Redacción Ciencia.- Los simios no solo tienen imaginación sino que además saben jugar a fingir, una habilidad que se creía exclusiva de los seres humanos, según un estudio publicado en Science.
Diseñando unos experimentos específicos, Amalia P. M. Bastos y Christopher Krupenye, de la Universidad estadounidense Johns Hopkins, demostraron que los simios tienen esta capacidad que probablemente surgió de los ancestros evolutivos comunes de unos y otros, hace entre seis y nueve millones de años.
Los investigadores realizaron el estudio con Kanzi, un bonobo de 43 años de la organización Ape Initiative, que en tres pruebas demostró con rotundidad que era capaz de imaginar y entender objetos ficticios, lo que en humanos se conoce como ‘representaciones secundarias’.
Potencial cognitivo
Las representaciones secundarias nos permiten alejarnos del ‘aquí y ahora’ y generar posibilidades imaginarias, hipotéticas o alternativas desvinculadas de la realidad, lo que hace posible capacidades cognitivas excepcionales como atribuir estados mentales, anticipar futuros posibles o simular.
El estudio ha demostrado que esta capacidad también forma parte del potencial cognitivo, al menos de Kanzi, un bonobo criado en cautividad y entrenado para comunicarse con los humanos que falleció el año pasado.
“La imaginación se ha considerado durante mucho tiempo un elemento crítico de lo que significa ser humano, pero la idea de que podría no ser exclusiva de nuestra especie es realmente transformadora”, destaca Krupenye.
Hace unas décadas, “Jane Goodall descubrió que los chimpancés fabricaban herramientas, lo que llevó a cambiar la definición de lo que significa ser humano; ahora esto nos invita seriamente a reconsiderar qué nos hace especiales y qué clase de vida mental tienen otras criaturas”, advierte el científico.
Zumos y uvas imaginarios
A los dos años de edad, los humanos tienen juego simbólico, una capacidad que les permite usar muñecos o accesorios para jugar y simular o imitar situaciones de la vida real. Gracias a esta habilidad, los niños fingen que toman un jarabe inexistente o un té con amigos imaginarios.

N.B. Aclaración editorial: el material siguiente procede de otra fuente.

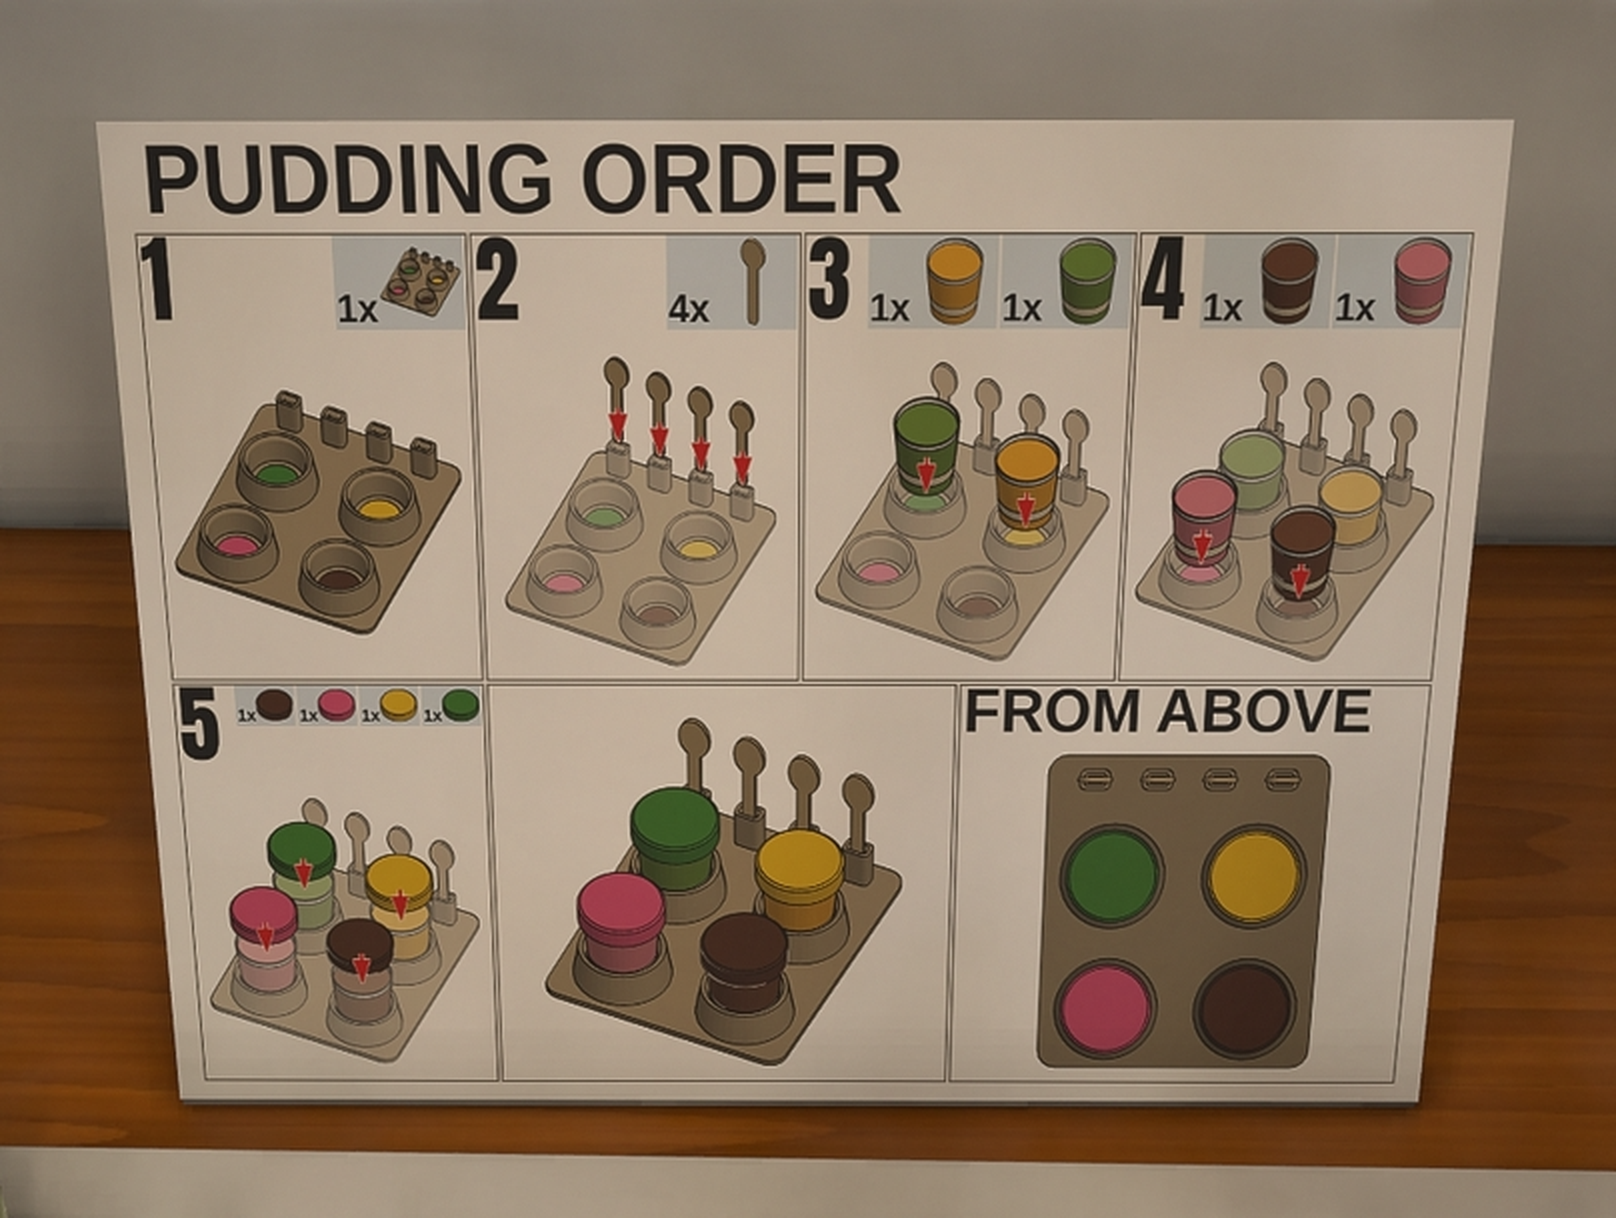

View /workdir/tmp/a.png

En animales, sin embargo, aunque tanto en la naturaleza como en cautiverio se han observado situaciones que mostraban conductas simuladas, no se habían realizado estudios científicos específicos para analizar el juego simbólico.
Para ello, Krupenye y Bastos diseñaron experimentos basados en una supuesta merienda con vasos, jarras y platos vacíos. En la primera prueba, los investigadores simularon servir zumo en dos vasos y después fingieron vaciar uno de ellos. Al preguntar a Kanzi “¿dónde está el zumo?”, el bonobo señaló el vaso correcto —el que durante el juego no había sido vaciado— la mayoría de las veces.
Para descartar que Kanzi pensara que realmente había zumo aunque no pudiera verlo, realizaron un segundo experimento utilizando un vaso con bebida real y otro con zumo imaginario. Al preguntarle cuál quería, Kanzi eligió la bebida real en casi todas las ocasiones.
En un tercer experimento, el investigador fingió comerse unas uvas y luego colocarlas en dos platos vacíos. Tras simular que vaciaba uno de ellos, preguntó: “¿dónde están las uvas?”. El bonobo volvió a señalar el recipiente imaginario correcto.
Aunque Kanzi falló en algunas ocasiones, la mayoría de las veces fue precisa en sus respuestas, subrayan los autores.
Estos hallazgos impulsan nuevas investigaciones para determinar si otros animales poseen juego simbólico y pueden rastrear objetos imaginarios, así como explorar otros aspectos de la imaginación en simios, como su capacidad para pensar en el futuro o comprender lo que sucede en la mente de otros.
Para Bastos es “extremadamente impactante y emocionante” que las pruebas sugieran que los simios pueden concebir en sus mentes cosas que no están ahí.
“La imaginación es una de esas cosas que nos otorga a los humanos una vida mental rica. Si compartimos algunas raíces de esa imaginación con los simios, eso debería hacer que la gente cuestione la suposición de que los animales viven vidas robóticas limitadas al presente”, opina Krupenye.
Un paradigma experimental
Para Antonio J. Osuna, especialista en cognición animal e investigador posdoctoral en la Universidad de Veterinaria de Viena (Austria), el trabajo aporta una de las evidencias experimentales más claras hasta la fecha de representaciones secundarias en un animal y destaca la importancia de diseñar experimentos adaptados a cada especie.
En la misma línea, Juan Carlos Gómez, investigador en la Universidad de St. Andrews (Escocia), subraya que lo más relevante del estudio es que proporciona un paradigma experimental que podrá utilizarse en futuras investigaciones sobre la imaginación en primates.
Los autores han dado “un paso de gigante” al abrir la puerta a la investigación experimental en esta importante cuestión.